The only strictly conscious part of the above improvisation was that, earlier during the day, I had found a rather nice falling phrase C#,B,A,F# followed by a D augmented with an added E. See, I don't even know the right name for that simple harmony ! But I knew its sound and keyboard pattern before starting, and I knew I wanted it to form the main motif. Now beyond that, nothing else was certain. The several other contrasting ideas were completely spontaneous; they seemed to be just channelled through me. There's no way I am capable of doing mental arithmetic with names at that speed. Some people might be able to, again I don't know.

Another important aspect is the degree to which ideas are "chunked". If I am improvising a fairly slow little two-part invention almost every note is perceived at the conscious level and there is little chunking. However, with improvisation of any complexity and speed the conscious component can only work with chunks - groups of notes. A "group" of course could be a highly complex idea involving dozens of notes, rhythm, harmony, haptic movement, the lot - but the inner detail down to note level is unconscious.
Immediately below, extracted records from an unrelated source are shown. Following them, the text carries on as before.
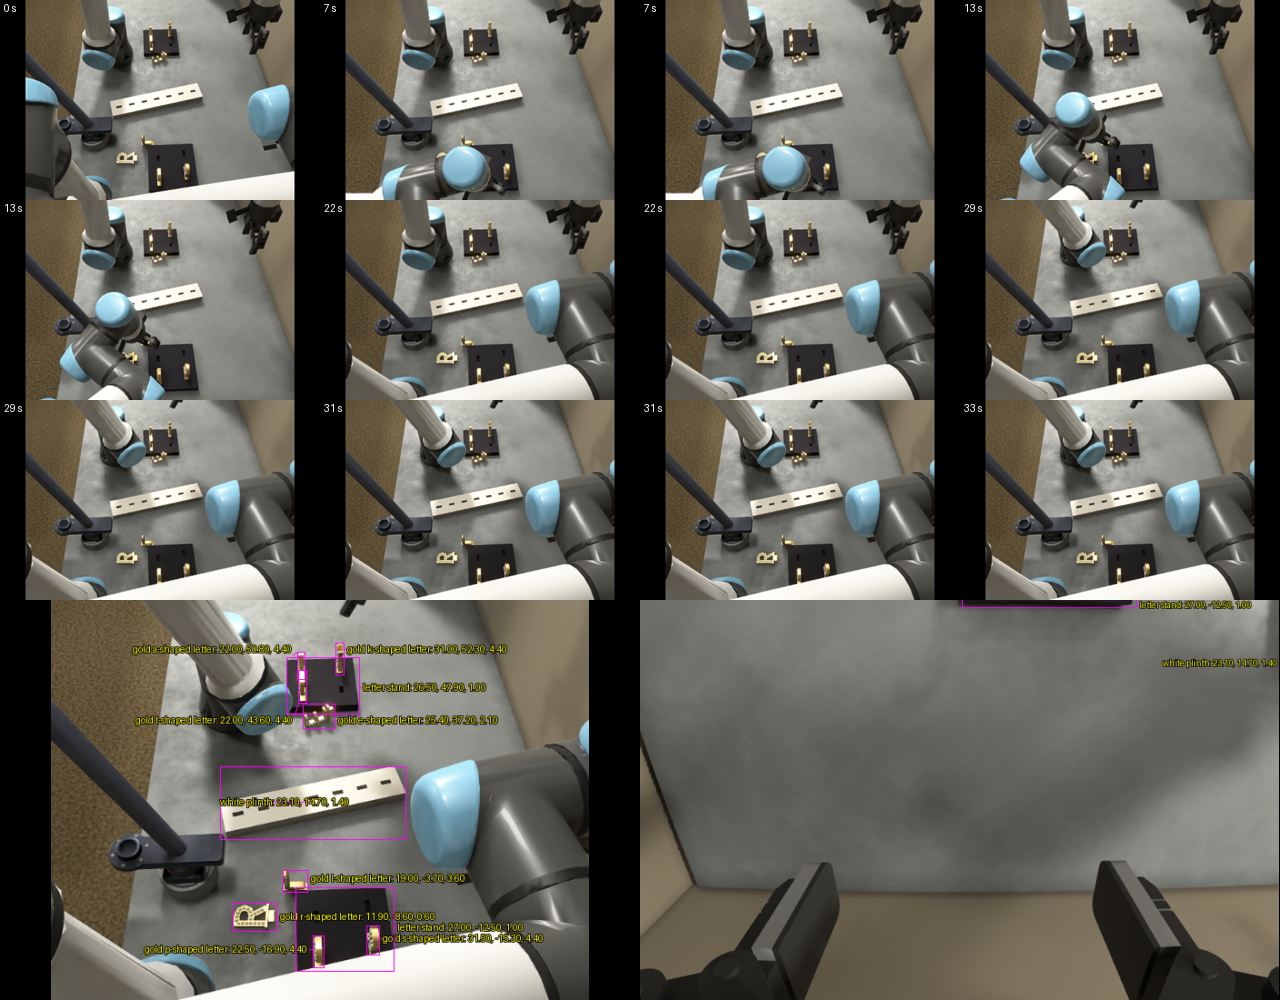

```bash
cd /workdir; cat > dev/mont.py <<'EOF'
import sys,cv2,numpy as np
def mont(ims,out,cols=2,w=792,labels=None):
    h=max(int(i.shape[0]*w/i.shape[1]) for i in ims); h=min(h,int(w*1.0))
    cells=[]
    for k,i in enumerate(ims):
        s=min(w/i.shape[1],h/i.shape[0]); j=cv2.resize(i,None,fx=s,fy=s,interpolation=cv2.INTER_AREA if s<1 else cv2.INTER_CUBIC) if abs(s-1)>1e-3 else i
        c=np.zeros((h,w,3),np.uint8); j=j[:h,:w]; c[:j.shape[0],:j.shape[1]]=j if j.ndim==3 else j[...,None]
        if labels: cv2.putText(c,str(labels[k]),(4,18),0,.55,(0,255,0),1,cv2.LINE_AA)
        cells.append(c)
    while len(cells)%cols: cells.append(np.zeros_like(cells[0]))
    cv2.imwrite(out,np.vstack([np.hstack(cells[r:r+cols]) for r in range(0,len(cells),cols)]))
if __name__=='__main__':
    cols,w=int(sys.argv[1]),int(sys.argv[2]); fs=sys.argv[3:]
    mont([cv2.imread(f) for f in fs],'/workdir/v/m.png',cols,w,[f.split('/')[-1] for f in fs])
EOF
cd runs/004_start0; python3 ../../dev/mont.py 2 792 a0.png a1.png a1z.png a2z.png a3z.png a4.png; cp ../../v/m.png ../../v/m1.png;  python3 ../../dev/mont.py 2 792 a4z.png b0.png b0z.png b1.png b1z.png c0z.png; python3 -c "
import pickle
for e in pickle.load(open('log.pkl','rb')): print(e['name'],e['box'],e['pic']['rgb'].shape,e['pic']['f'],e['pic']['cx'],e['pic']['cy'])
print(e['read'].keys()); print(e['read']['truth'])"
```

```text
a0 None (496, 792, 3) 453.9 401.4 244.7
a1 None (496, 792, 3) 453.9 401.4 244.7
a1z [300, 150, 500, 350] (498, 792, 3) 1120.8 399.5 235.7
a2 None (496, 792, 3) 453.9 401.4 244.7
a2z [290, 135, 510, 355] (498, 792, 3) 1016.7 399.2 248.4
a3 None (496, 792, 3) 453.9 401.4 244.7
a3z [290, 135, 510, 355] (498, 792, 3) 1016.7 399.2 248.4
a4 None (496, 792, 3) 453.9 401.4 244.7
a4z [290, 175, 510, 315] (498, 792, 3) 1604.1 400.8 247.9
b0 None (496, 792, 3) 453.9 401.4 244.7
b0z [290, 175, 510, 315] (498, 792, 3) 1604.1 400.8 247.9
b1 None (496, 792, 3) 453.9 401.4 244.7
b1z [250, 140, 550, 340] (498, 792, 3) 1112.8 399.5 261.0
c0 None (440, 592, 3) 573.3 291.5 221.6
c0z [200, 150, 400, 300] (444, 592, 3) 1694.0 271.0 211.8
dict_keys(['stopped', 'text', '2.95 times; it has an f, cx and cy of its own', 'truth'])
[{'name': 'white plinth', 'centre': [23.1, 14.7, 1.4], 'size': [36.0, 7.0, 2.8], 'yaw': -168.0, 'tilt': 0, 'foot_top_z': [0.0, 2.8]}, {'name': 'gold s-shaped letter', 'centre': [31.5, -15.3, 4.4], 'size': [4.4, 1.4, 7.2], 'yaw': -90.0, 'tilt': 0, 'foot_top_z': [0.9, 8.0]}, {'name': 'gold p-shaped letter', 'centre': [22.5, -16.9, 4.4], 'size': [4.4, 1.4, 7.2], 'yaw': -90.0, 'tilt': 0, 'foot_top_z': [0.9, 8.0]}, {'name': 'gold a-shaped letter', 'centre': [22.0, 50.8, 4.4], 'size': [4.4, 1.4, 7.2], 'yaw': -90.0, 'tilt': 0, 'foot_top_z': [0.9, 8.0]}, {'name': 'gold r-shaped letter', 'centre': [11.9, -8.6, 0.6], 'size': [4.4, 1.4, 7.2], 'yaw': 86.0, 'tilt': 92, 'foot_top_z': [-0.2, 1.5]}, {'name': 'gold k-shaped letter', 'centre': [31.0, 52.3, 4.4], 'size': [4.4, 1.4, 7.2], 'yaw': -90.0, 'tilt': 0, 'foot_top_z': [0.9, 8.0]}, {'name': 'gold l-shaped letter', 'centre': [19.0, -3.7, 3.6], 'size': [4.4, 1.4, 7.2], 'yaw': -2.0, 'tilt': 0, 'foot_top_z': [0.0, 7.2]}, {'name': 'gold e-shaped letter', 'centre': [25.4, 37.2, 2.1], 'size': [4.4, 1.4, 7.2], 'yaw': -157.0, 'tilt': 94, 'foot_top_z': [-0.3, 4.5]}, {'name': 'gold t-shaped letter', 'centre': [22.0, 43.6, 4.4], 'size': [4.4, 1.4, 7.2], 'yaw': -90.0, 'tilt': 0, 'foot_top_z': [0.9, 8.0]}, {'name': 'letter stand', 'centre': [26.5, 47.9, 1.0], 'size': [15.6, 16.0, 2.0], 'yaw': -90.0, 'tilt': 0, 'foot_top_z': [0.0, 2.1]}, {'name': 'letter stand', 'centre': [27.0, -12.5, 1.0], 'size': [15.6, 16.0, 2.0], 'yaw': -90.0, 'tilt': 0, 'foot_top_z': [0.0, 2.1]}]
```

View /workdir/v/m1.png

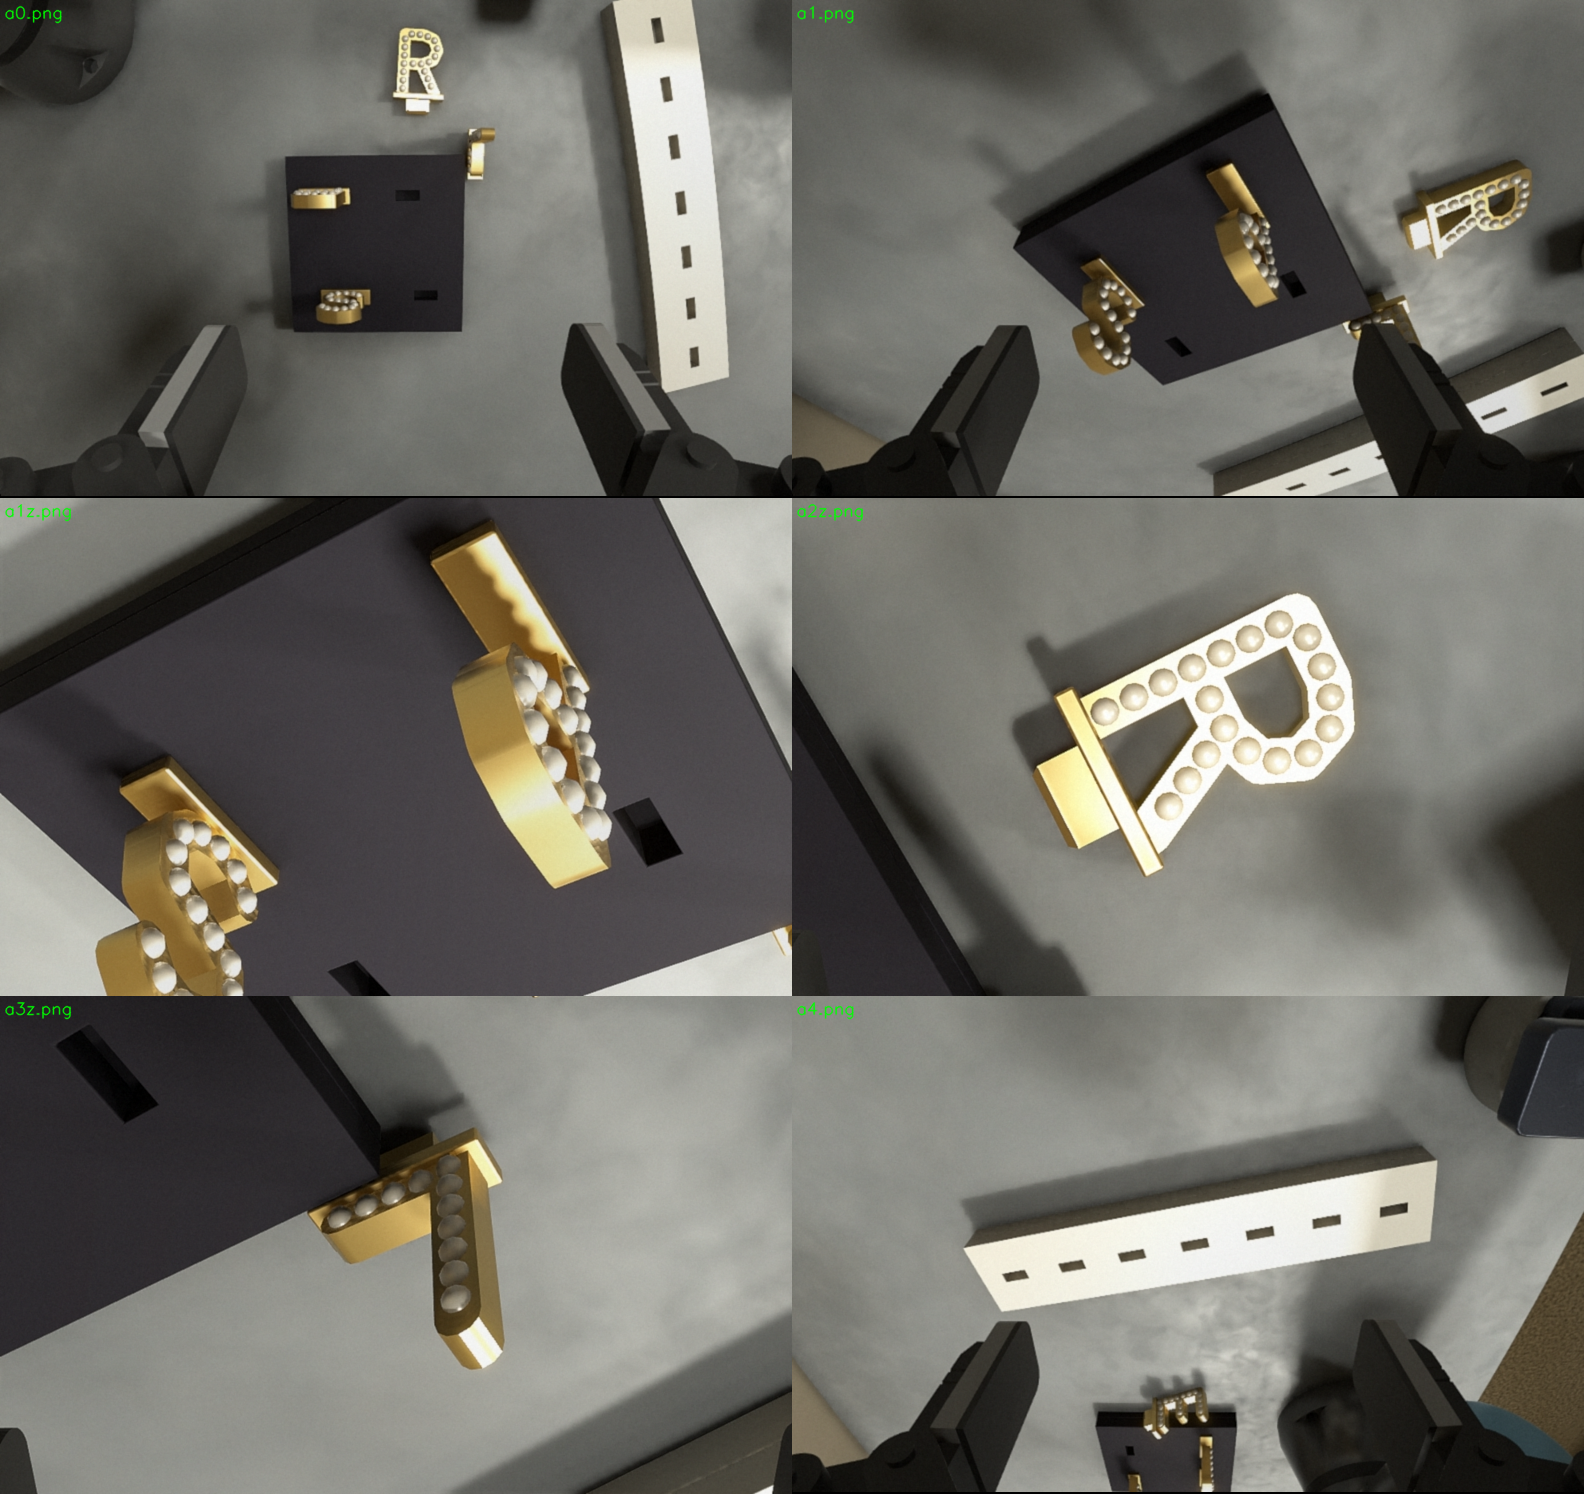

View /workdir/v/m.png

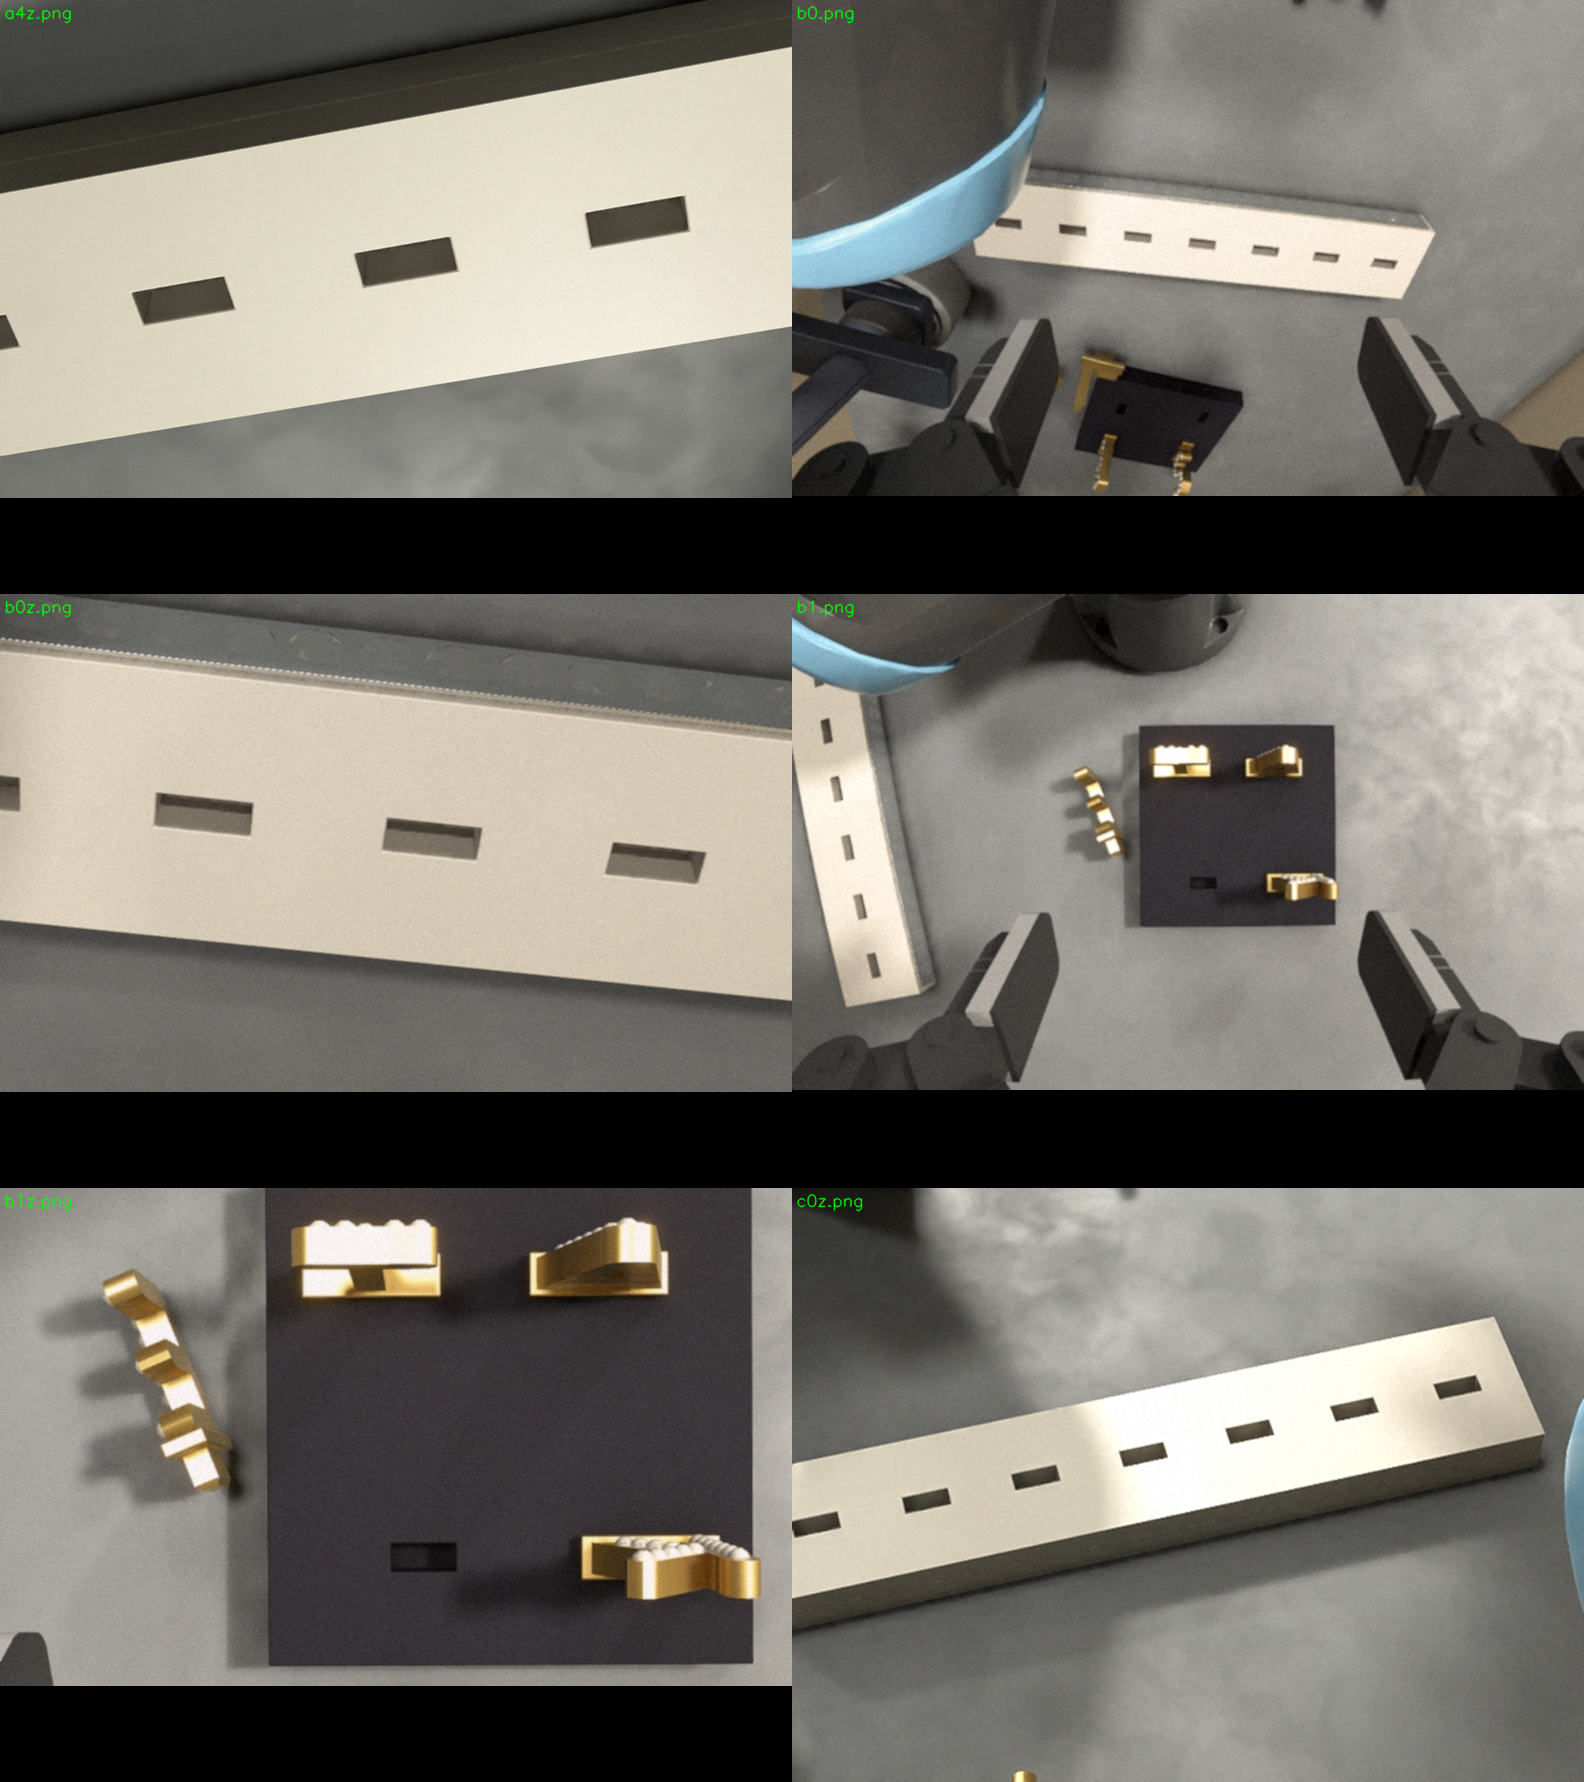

I am convinced that the reason many listeners stand in awe of an improvisation is precisely because they do not understand this chunking process and the conscious/unconscious feedback loop. They really imagine that the player is consciously processing every single note in a titanic effort of mental arithmetic.

Improvisation is very complicated, what actually goes on in our brains must be hugely complicated. But it is not complicated in that specific, naive sense of conscious names and calculations - not for me at any rate.